Massless and Massive Higher Spins from Anti-de Sitter Space Waveguide

TL;DR

This paper explores how higher-spin fields in anti-de Sitter space can acquire mass through boundary conditions in a Kaluza-Klein compactification, revealing connections to non-unitary theories and potential experimental tests.

Contribution

It introduces a novel approach to generating massive and partially-massless higher-spin fields via boundary conditions in AdS waveguides, linking to holography and experimental models.

Findings

Infinite tower of higher-spin fields obtained from compactification.

Higher-derivative boundary conditions lead to non-unitary spectra.

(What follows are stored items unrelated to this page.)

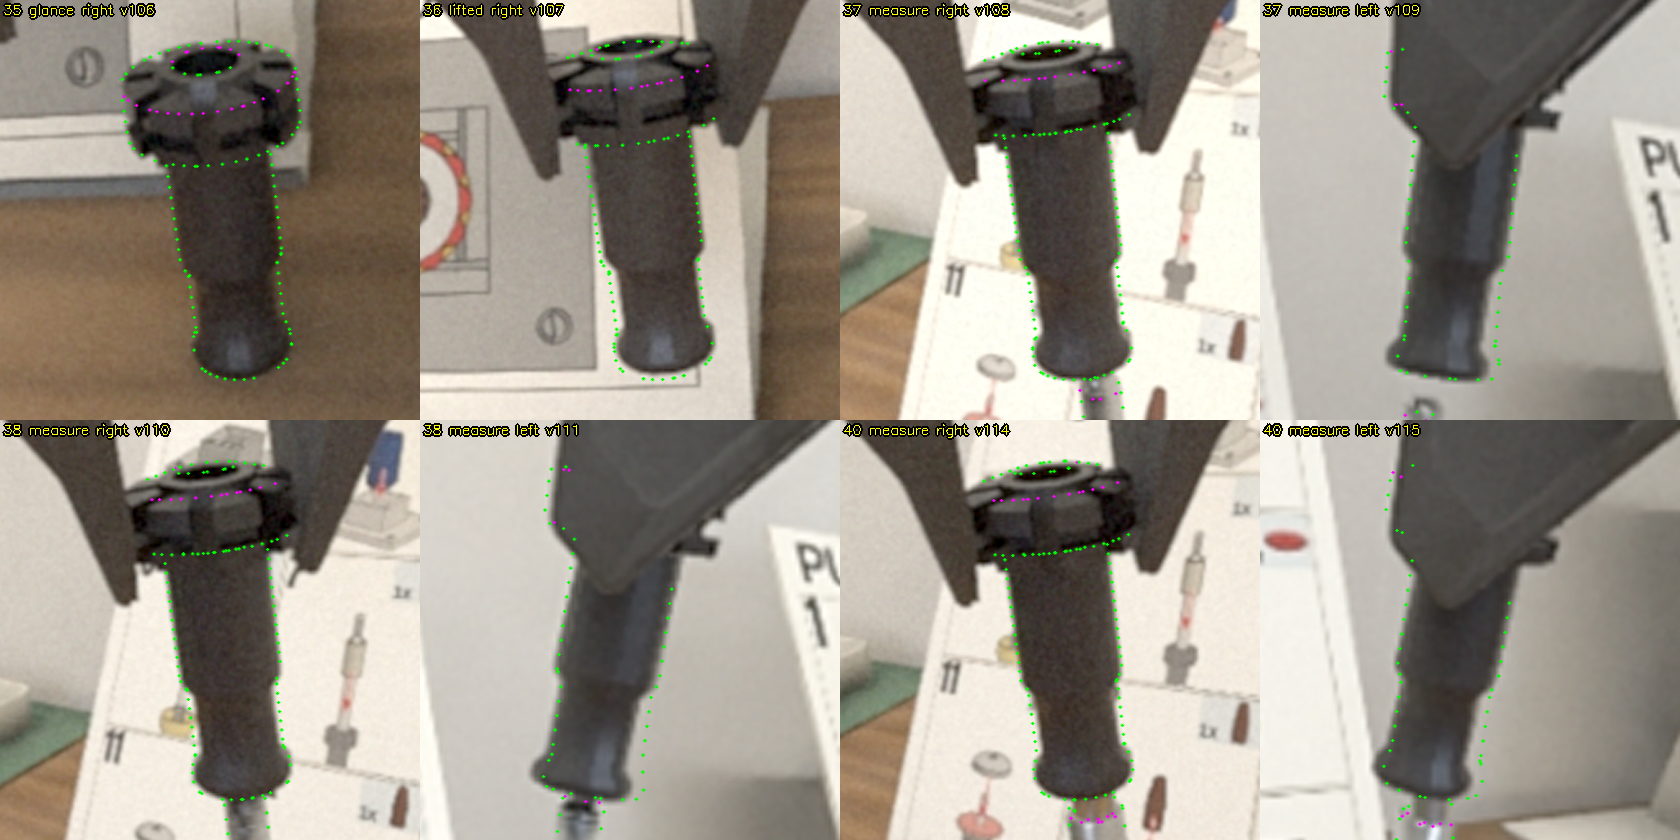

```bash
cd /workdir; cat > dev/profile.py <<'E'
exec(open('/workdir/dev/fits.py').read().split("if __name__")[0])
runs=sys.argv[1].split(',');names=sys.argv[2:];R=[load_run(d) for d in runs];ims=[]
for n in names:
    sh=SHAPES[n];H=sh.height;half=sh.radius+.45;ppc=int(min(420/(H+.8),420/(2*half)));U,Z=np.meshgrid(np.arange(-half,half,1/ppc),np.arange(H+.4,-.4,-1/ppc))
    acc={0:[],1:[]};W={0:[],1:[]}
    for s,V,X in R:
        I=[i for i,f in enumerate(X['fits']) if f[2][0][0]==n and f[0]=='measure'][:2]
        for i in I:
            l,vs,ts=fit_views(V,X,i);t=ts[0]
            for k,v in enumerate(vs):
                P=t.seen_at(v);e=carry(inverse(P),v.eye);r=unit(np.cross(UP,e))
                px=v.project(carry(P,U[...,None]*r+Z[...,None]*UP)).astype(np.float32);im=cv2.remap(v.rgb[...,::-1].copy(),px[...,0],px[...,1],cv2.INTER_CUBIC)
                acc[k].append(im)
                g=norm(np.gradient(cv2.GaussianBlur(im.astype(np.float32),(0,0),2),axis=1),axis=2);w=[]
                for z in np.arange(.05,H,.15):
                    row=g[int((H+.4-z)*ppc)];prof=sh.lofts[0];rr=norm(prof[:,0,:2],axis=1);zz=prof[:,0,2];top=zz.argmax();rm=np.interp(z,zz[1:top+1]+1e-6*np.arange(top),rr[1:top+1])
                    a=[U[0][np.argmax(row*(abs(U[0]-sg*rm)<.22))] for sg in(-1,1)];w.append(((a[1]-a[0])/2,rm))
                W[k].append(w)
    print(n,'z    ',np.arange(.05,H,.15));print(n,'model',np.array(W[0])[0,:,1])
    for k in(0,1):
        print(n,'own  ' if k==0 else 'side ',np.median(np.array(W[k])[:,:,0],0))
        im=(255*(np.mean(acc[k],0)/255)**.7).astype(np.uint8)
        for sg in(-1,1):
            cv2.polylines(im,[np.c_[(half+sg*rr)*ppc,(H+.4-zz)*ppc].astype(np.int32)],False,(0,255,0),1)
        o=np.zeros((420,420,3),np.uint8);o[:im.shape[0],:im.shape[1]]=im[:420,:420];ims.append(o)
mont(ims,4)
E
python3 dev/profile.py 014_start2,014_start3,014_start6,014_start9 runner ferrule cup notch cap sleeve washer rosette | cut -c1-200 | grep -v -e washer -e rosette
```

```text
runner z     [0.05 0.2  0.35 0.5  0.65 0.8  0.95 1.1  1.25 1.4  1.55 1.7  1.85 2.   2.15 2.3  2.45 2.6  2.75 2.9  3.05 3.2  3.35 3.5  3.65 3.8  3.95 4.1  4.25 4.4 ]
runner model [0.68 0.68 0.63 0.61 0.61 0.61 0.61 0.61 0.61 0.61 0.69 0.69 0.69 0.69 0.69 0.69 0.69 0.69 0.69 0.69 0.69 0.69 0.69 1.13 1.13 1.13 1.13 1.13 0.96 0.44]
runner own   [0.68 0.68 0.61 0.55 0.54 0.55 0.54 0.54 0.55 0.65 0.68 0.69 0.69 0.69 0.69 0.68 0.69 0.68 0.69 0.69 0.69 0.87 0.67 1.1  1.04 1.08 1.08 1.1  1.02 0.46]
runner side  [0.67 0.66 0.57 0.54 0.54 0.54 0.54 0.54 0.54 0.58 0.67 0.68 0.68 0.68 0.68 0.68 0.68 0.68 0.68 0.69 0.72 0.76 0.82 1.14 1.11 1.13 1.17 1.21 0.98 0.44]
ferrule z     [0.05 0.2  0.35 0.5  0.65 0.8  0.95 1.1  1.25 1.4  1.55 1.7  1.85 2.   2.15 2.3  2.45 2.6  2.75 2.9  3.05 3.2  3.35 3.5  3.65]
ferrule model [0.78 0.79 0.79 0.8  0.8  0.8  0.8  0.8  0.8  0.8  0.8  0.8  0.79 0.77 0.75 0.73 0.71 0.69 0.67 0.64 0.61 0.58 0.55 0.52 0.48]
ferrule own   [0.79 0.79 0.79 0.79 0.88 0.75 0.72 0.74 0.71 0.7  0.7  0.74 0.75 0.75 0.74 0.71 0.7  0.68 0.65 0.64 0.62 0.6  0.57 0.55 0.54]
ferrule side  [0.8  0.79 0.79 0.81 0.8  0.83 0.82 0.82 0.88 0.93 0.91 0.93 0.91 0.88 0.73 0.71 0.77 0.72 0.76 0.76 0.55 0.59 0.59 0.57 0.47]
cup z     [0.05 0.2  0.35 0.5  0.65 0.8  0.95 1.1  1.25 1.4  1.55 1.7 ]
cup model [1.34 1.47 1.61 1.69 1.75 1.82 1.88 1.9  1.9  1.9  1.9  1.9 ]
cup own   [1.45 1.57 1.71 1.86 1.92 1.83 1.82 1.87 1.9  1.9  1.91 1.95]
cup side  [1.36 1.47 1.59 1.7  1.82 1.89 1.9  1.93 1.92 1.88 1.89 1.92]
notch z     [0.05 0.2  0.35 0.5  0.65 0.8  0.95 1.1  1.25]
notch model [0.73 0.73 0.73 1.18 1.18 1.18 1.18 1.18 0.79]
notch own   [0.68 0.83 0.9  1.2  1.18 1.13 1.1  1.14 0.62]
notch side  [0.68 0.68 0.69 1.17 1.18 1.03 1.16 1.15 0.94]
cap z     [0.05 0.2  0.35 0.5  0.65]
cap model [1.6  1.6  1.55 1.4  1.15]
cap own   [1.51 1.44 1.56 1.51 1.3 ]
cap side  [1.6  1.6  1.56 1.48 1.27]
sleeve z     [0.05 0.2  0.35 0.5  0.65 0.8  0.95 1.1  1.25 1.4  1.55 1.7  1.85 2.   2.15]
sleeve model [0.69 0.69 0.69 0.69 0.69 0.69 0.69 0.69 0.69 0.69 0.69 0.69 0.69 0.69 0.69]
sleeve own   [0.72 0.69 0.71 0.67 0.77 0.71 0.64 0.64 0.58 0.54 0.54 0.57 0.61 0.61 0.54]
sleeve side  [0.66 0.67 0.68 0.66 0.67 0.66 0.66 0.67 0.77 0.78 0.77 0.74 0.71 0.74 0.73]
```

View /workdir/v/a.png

Proposes experimental tests related to Higgs mechanism in condensed matter models.

Abstract

Higgs mechanism to massive higher-spin gauge fields is an outstanding open problem. We investigate this issue in the context of Kaluza-Klein compactification. Starting from a free massless higher-spin field in $(d+2)$-dimensional anti-de Sitter space and compactifying over a finite angular wedge, we obtain an infinite tower of heavy, light and massless higher-spin fields in $(d+1)$-dimensional anti-de Sitter space. All massive higher-spin fields are described gauge invariantly in terms of St\"ueckelberg fields. The spectrum depends on the boundary conditions imposed at both ends of the wedges. We obseved that higher-derivative boundary condition is inevitable for spin greater than three. For some higher-derivative boundary conditions, equivalently, spectrum-dependent boundary conditions, we get a non-unitary representation of partially-massless higher-spin fields of varying depth. We present intuitive picture which higher-derivative boundary conditions yield non-unitary system in terms of boundary action. We argue that isotropic Lifshitz interfaces in $O(N)$ Heisenberg magnet or $O(N)$ Gross-Neveu model provides the holographic dual conformal field theory and propose experimental test of (inverse) Higgs mechanism for massive and partially massless higher-spin fields.